The work, which included working closely with government partners, “required me to think creatively about how to talk about economics research to several different types of audiences,” he says. “This also gave me experience thinking about the intersection between what is academically interesting and what is a policy priority.”

The experience also gave him the skills and confidence to apply to the economics PhD program at MIT.

(Re)discovering teaching

As an economist, Berman is now channeling his interests in global affairs to exploring the relationship between economic development and protecting the natural environment. (He’s aided by an affinity for languages — he speaks five, with varying degrees of proficiency, in addition to English: Mandarin, Cantonese, Spanish, Portuguese, and Indonesian.) His interest in natural resource governance was piqued while co-authoring a paper on the economic drivers of climate-altering tropical deforestation.

The review article, written alongside Olken and two professors from the London School of Economics, explored questions such as “What does the current state of the evidence tell us about what causes deforestation in the tropics, and what further evidence is needed?” and “What are the economic barriers to implementing policies to prevent deforestation?” — the kinds of questions he seeks to answer broadly in his ongoing dissertation work.

“I gained an appreciation for the importance and complexity of natural resource governance, both in developing and developed countries,” he says. “It really was a launching point for a lot of the things that I'm doing now.”

These days, when not doing research, Berman can be found playing on MIT’s club tennis team or working as a teaching assistant, which he particularly enjoys. He’s ever mindful of the Yale professor whose encouragement shaped his own path, and he hopes that he can pay that forward in his own teaching roles.

“The fact that he saw I had the ability to make this transition and encouraged me to take a leap of faith is really meaningful to me. I would like to be able to do that for others,” Berman says.

His interest in teaching also connects him further with his family: His father is a middle school science teacher and mother is a paraeducator for students with special needs. He says they’ve encouraged him throughout his academic journey, even though they initially didn’t know much about what a PhD in economics entailed.
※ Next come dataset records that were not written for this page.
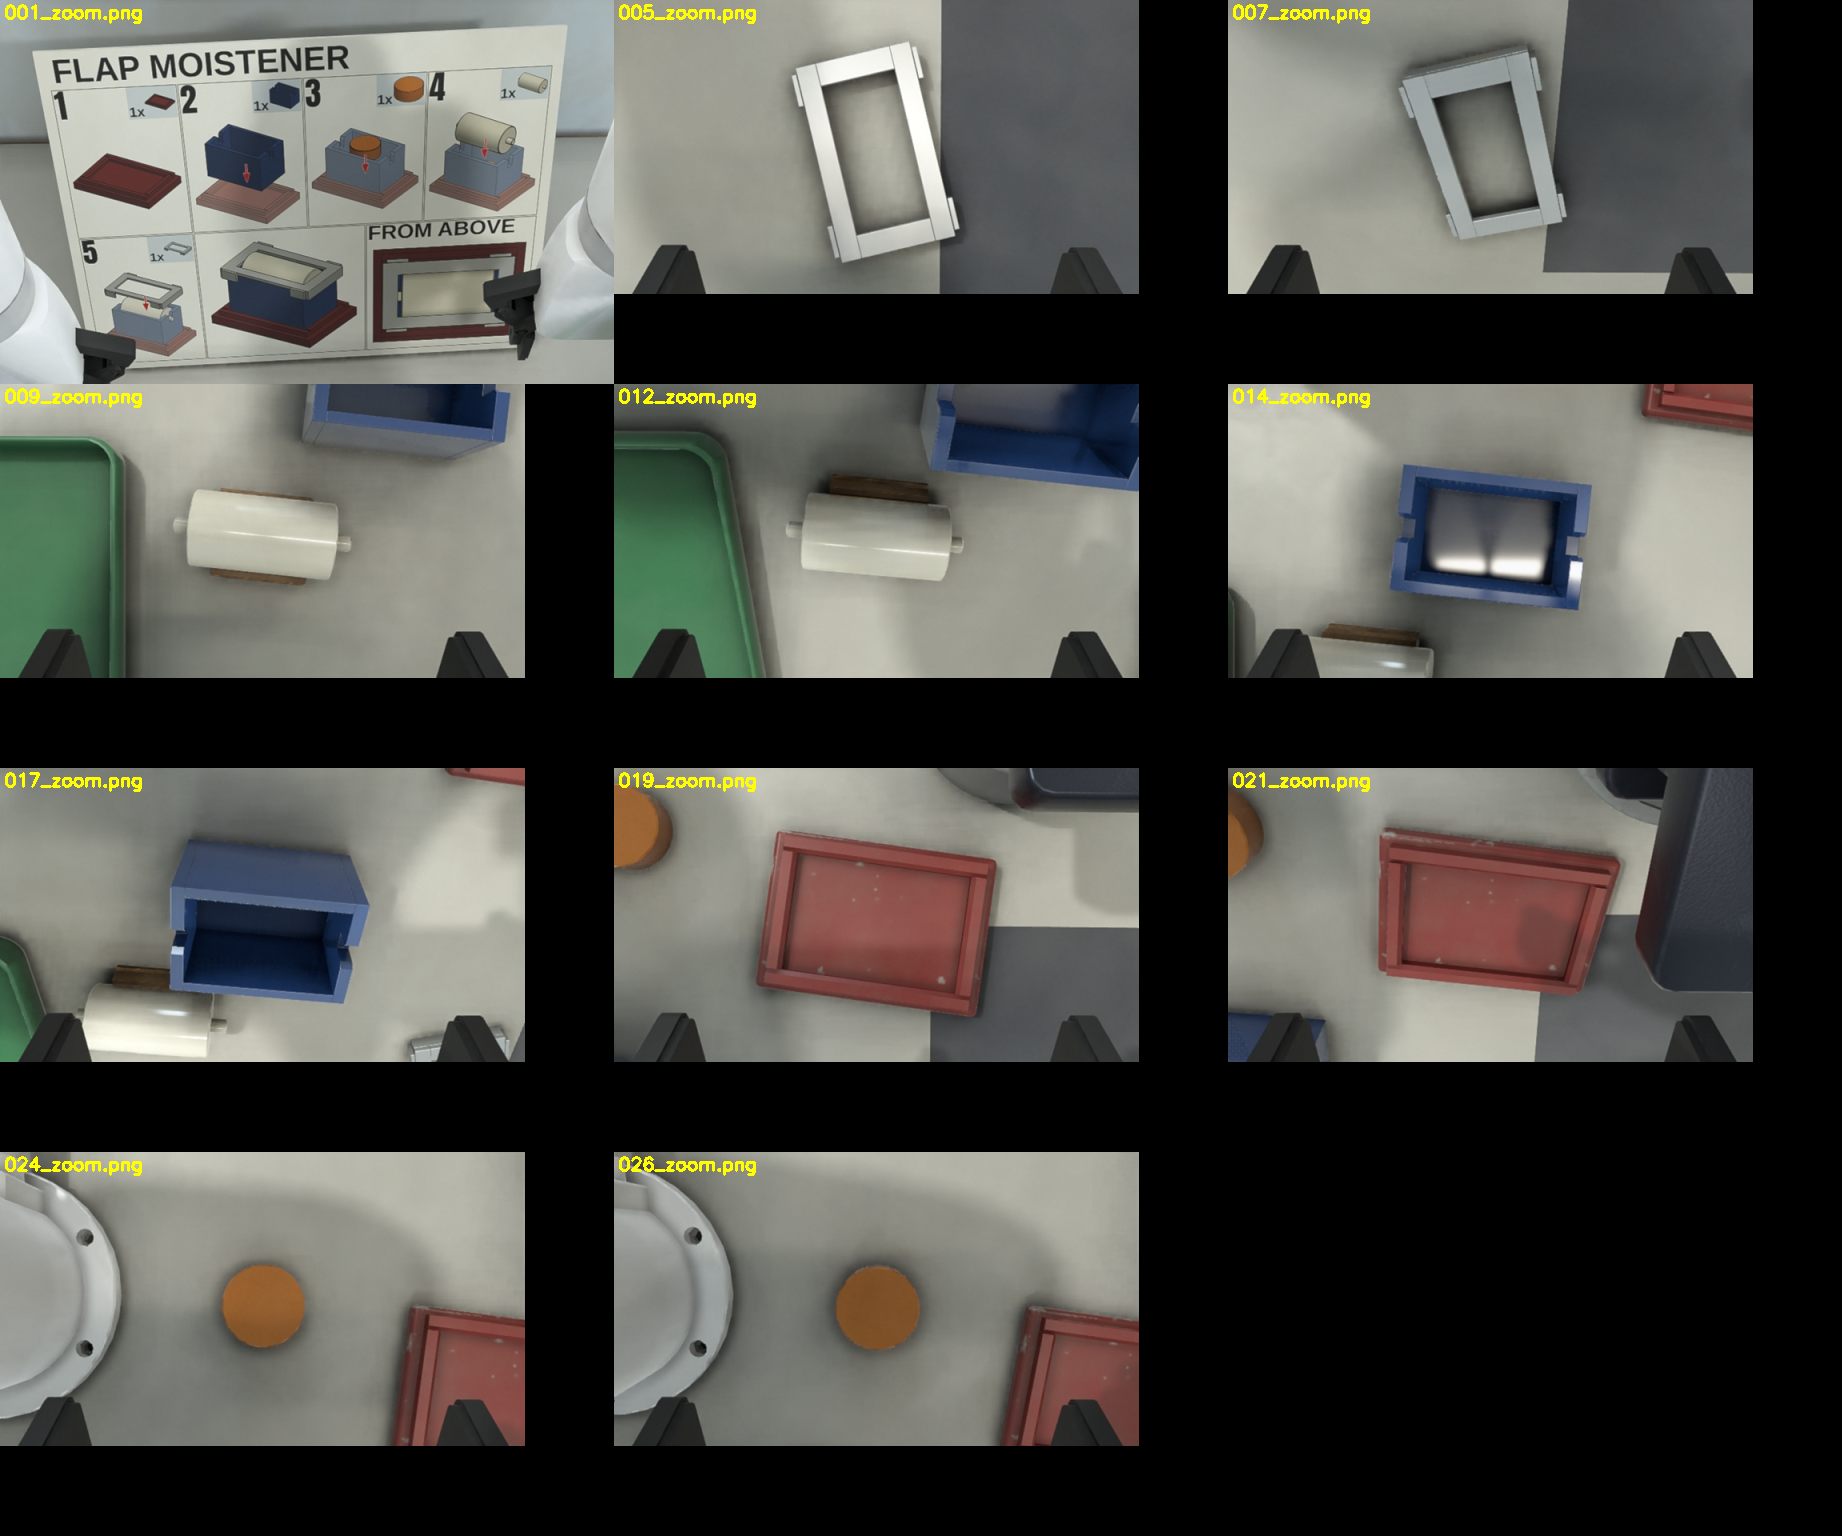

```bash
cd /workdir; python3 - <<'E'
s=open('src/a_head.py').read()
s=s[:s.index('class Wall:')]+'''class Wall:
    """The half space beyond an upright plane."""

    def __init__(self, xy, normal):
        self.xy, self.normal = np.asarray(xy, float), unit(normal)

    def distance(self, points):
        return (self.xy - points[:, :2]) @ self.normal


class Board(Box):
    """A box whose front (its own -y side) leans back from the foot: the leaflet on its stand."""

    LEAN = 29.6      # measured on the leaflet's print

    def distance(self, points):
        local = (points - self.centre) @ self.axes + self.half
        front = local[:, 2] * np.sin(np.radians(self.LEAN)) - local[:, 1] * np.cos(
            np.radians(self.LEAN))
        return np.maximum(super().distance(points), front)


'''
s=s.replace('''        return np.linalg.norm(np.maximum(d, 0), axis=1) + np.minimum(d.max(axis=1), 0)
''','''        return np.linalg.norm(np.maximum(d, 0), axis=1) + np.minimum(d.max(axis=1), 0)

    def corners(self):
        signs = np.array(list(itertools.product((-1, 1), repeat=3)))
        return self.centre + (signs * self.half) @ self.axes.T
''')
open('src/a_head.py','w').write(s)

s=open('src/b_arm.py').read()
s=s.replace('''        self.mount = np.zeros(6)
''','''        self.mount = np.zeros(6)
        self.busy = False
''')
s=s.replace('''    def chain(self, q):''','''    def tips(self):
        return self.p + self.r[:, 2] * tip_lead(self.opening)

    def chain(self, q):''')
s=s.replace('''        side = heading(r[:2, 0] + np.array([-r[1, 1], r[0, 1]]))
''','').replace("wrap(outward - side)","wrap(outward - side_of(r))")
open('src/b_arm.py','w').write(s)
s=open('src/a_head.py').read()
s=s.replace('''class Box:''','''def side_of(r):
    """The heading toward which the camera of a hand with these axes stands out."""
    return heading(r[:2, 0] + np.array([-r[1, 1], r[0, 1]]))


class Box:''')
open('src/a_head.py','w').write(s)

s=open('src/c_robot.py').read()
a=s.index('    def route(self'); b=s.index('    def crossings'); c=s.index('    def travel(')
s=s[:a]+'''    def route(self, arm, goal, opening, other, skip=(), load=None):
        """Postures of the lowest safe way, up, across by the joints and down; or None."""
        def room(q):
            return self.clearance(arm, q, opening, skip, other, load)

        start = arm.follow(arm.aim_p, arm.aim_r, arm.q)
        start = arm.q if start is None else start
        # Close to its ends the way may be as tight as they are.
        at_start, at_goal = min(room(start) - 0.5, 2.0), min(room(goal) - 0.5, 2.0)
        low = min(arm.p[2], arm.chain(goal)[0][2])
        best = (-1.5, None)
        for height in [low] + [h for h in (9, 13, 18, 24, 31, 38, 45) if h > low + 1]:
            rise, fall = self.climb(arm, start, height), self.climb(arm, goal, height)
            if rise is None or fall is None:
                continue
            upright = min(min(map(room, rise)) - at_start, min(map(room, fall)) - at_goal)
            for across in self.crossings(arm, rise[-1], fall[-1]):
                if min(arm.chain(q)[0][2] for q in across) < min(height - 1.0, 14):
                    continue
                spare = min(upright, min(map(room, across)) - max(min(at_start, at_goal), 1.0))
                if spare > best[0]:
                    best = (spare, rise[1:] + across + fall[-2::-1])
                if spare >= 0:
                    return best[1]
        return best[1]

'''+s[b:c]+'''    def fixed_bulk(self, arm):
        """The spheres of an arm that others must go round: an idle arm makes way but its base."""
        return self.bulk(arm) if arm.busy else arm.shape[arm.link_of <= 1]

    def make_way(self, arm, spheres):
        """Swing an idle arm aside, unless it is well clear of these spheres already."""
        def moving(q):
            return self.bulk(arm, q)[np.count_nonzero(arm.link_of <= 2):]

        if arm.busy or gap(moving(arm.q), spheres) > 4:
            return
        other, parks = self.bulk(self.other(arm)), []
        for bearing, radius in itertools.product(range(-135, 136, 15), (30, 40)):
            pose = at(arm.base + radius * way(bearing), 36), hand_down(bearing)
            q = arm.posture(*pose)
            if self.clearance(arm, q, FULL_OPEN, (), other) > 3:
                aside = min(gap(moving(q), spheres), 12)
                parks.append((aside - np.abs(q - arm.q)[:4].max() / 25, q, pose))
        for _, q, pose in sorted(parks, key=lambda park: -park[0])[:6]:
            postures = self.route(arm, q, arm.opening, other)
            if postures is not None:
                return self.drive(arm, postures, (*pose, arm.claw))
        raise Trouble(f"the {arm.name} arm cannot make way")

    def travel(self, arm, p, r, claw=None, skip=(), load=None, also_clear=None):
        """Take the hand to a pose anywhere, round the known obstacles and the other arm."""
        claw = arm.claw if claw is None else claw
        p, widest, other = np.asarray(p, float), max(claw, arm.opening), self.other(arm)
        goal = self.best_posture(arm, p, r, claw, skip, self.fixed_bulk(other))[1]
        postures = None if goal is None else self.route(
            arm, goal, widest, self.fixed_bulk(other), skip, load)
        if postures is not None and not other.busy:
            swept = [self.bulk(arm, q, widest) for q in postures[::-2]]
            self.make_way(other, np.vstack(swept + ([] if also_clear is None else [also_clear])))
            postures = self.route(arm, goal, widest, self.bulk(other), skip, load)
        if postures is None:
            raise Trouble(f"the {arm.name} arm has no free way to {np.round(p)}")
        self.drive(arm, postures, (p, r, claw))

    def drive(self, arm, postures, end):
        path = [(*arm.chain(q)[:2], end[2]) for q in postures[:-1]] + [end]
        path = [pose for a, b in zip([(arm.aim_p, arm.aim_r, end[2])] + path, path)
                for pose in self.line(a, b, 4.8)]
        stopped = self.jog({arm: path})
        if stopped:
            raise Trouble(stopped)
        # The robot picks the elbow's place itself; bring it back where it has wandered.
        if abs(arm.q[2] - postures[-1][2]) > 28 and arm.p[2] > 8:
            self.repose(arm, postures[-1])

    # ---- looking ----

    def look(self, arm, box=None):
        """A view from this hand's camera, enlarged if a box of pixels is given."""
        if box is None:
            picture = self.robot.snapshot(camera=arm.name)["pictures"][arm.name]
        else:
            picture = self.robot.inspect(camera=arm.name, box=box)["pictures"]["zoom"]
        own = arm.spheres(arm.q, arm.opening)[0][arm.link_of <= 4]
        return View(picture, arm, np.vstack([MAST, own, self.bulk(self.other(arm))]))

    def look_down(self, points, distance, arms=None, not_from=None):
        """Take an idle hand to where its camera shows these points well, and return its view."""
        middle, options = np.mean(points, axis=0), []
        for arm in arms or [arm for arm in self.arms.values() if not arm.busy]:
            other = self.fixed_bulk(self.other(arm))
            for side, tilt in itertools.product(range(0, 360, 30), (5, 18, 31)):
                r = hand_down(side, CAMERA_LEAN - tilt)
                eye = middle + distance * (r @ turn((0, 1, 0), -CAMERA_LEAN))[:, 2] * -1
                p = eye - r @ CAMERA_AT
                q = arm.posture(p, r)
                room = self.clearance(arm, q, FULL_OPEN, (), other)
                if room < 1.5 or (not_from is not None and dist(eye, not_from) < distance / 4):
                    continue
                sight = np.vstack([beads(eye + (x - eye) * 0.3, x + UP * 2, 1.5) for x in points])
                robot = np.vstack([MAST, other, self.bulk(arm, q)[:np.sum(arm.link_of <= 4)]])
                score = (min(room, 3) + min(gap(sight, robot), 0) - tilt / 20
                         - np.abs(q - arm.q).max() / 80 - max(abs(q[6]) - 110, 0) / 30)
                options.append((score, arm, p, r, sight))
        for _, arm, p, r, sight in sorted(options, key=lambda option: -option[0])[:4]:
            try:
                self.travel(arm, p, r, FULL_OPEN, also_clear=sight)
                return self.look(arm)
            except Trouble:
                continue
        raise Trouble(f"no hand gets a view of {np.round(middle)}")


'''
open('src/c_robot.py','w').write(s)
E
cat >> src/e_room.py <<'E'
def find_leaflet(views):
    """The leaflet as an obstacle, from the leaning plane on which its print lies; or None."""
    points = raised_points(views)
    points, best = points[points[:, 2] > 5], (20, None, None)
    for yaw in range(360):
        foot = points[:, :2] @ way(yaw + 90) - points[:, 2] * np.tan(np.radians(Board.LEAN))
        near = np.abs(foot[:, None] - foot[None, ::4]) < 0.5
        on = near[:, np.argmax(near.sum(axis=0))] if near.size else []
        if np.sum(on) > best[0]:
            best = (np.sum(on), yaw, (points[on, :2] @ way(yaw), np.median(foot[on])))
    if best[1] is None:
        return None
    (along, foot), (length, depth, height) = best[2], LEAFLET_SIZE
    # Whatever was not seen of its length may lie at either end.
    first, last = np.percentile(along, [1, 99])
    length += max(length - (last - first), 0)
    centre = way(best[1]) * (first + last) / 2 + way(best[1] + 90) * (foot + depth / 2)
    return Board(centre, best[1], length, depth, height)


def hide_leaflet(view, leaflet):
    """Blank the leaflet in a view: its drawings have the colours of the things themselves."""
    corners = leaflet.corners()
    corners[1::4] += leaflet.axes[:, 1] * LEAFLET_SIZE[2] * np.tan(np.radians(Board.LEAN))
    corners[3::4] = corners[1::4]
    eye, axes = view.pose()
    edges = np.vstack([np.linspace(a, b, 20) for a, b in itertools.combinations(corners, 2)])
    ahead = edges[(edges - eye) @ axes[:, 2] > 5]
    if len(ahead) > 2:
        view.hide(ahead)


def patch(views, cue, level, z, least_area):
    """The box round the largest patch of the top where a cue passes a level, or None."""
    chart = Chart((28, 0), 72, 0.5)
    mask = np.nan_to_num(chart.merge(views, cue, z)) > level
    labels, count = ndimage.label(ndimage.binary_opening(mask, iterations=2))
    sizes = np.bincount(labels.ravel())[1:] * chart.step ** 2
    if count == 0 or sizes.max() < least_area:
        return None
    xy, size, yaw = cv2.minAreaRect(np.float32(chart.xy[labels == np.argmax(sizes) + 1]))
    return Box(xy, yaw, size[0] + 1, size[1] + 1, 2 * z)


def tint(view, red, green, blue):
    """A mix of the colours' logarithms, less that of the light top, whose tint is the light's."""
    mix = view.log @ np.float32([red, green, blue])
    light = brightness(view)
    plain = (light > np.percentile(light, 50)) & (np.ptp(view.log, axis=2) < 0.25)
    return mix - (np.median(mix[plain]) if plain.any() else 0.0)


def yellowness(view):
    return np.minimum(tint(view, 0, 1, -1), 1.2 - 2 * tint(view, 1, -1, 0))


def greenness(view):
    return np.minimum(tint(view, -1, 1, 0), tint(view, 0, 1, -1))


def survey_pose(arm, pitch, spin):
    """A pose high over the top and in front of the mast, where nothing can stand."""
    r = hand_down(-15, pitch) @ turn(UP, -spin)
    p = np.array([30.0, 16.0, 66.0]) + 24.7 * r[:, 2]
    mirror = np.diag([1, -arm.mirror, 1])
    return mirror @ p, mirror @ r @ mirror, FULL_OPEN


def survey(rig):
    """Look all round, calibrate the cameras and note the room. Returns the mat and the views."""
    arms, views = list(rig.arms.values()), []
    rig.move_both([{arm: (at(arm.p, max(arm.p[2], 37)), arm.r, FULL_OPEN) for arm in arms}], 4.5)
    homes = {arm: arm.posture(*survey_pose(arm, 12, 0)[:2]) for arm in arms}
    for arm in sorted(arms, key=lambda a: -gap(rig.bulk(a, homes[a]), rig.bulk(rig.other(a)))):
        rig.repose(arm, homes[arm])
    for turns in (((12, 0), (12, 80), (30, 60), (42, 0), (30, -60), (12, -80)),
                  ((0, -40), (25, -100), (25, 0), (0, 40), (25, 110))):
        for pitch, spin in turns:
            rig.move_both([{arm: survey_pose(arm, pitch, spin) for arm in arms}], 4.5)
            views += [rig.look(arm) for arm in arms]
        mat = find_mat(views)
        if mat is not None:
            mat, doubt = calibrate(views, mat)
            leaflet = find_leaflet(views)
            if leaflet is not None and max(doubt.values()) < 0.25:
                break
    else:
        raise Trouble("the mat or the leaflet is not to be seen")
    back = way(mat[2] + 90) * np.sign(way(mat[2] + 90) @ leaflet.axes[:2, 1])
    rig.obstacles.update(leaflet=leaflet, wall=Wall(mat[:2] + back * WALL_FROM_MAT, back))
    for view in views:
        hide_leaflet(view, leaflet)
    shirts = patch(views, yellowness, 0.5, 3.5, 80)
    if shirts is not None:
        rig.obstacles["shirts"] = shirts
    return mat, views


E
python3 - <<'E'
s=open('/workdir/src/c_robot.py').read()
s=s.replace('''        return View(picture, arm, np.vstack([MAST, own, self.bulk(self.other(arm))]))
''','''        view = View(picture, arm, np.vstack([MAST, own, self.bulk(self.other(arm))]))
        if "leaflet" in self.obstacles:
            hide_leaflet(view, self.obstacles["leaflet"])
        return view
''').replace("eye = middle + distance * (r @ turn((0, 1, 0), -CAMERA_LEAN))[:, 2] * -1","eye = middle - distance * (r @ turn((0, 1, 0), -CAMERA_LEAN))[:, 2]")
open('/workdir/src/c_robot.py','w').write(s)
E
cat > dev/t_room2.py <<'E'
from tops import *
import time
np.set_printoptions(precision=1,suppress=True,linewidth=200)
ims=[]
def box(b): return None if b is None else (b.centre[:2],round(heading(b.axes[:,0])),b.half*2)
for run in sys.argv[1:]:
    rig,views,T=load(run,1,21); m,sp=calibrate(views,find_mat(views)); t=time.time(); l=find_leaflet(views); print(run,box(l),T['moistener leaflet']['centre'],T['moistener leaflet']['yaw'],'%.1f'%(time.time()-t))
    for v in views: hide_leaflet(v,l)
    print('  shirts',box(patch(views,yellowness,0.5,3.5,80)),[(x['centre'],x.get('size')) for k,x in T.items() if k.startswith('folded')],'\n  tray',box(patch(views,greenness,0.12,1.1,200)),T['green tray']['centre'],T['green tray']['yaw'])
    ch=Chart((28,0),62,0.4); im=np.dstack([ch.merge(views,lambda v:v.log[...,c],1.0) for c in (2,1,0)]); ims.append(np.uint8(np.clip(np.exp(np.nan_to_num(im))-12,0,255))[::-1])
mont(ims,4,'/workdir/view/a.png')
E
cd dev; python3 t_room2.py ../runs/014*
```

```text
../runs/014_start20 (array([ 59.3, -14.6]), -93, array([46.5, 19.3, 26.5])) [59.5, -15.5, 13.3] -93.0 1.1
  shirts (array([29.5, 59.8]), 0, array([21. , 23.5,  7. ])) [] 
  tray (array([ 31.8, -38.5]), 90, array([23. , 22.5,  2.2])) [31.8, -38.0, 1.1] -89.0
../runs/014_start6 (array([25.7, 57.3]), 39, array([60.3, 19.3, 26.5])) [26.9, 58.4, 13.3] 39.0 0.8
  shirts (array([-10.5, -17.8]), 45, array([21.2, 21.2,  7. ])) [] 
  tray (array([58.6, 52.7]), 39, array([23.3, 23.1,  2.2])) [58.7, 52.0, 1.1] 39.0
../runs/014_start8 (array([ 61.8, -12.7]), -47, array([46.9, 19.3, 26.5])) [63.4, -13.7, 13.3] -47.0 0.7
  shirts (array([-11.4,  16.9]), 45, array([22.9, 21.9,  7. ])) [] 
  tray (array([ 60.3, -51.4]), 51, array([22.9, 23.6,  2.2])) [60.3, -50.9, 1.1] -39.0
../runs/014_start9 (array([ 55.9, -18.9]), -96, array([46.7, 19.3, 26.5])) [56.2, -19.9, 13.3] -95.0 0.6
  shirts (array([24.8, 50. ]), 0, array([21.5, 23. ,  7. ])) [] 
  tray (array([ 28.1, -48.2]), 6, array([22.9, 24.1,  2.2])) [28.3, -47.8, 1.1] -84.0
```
Berman jokes that the most common question people ask economists is what stocks they should invest in, and his family was no exception.

“But they’ve always been very excited to hear about the kinds of things I’m working on and very supportive,” he says. 

“It’s been a really amazing learning experience thus far,” Berman says about his doctoral program. “One of the coolest parts of economics research is to have a sense that you’re tangibly doing something that’s going to have an impact in the world.”

Read the full story here.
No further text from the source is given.